Linux not being the mainstream OS for gaming is not a reason for making it harder for game devs and users. The amount of games natively ported to Linux is constantly increasing, sure it is not a fast growth but it is indeed growing. Valve recommended Ubuntu because it is the easiest distro for newcomers from Windows and Mac. In my personal case I don’t want to use Windows 10 due to the spynet it is and the horrible update mechanism it has, I also know someone who is really tired of Windows for the same reasons and wants to migrate to Linux, but if that person finds out that most games do not work out of the box (and other kinds of 32-bit software) then that means we don’t have a real alternative.
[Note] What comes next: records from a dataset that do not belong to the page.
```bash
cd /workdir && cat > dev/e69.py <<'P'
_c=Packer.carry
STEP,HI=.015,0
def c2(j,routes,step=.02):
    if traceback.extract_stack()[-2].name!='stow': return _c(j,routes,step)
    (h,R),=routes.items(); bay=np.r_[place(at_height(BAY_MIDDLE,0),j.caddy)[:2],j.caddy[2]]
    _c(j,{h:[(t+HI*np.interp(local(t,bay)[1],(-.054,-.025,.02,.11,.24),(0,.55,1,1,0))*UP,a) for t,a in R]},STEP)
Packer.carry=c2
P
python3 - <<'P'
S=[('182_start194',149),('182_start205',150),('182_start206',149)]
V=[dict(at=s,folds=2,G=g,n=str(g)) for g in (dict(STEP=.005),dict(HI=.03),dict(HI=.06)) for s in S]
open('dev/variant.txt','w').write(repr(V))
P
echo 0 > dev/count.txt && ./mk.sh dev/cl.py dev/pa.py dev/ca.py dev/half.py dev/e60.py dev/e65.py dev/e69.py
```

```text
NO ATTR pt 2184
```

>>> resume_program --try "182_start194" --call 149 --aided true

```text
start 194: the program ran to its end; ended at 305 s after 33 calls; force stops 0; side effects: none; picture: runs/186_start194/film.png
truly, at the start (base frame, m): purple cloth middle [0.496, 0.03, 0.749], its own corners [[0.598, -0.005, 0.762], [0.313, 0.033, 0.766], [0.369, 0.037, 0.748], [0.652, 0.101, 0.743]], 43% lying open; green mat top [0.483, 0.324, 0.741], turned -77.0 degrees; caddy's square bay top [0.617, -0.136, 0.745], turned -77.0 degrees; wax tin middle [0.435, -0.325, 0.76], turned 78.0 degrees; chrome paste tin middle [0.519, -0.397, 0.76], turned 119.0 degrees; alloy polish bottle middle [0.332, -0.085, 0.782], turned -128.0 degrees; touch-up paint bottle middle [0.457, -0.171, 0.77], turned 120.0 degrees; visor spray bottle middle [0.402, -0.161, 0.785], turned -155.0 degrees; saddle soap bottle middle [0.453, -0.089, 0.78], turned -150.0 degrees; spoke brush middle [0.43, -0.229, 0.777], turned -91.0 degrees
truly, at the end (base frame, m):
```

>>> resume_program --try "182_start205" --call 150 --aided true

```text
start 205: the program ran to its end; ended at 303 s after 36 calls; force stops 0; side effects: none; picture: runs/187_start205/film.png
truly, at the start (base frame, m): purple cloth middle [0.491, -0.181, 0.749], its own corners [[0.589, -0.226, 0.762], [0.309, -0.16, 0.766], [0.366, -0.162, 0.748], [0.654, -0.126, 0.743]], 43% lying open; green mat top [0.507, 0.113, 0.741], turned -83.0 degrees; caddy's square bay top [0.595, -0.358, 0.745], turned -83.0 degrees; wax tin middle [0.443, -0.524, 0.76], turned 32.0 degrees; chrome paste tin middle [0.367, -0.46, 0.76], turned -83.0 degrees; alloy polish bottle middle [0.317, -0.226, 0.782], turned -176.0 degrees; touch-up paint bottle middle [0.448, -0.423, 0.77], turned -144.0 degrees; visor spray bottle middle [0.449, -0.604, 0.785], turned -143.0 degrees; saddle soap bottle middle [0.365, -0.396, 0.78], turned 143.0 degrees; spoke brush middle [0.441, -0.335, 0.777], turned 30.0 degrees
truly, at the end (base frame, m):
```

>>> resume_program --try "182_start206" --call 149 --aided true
Ubuntu always had a reason for existing on the Linux world, to be an easy to use distro for people that want to escape from Windows and Mac but still want a convenient way of using their computers. I don’t want to see Ubuntu get less user-friendly at a time more and more users are migrating to a platform that respects user privacy and free software. And Ubuntu is still the easiest to use Linux distro that maintains a nice balance of both stability and new software, a sweet spot that really hasn’t been reached by any other distro that I know of.

Yeah, a desktop supporting all kind of games is -ceteris paribus- surely a better desktop, but my point is that things like moving forward Wayland to get decent hi/multi-dpi support, improving packaging and distribution, etc. are more important than gaming for the desktop, they are BASIC. These deficiencies probably alienate more users than the inability to game. Then, it’s up to you to buy the resource allocation argument or not. I closely follow development on the Gnome front and I decided to buy it because I realize how scarce paid resources are (by Gnome Foundation, Red Had, Canonical, etc). Maybe Canonical is “killing” the desktop or whatever, but it doesn’t feel like that to me. Also, try convince people to abandon the “new day new distro” program and organize around useful stuff like a repo of community-supported gaming libraries, for example.

Although games are probably more widely used by the desktop community at large, I know from experience that there are a lot of small companies that rely on software to run their businesses whose vendor long ago went out of business themselves. Those software programs are NEVER going to be translated to 64-bit and many small businesses just don’t have the resources or the time to convert to newer, supported programs (if it works, don’t fix it). Linux itself had a similar issue some years back when they dropped 16-bit support from the kernel. That issue hit me as well as I still have a lot of Win16 programs I run for which I can find no equivalents. There was enough backlash on that decision that 16-bit support was put back into the kernel. I hope Canonical pays attention to this history.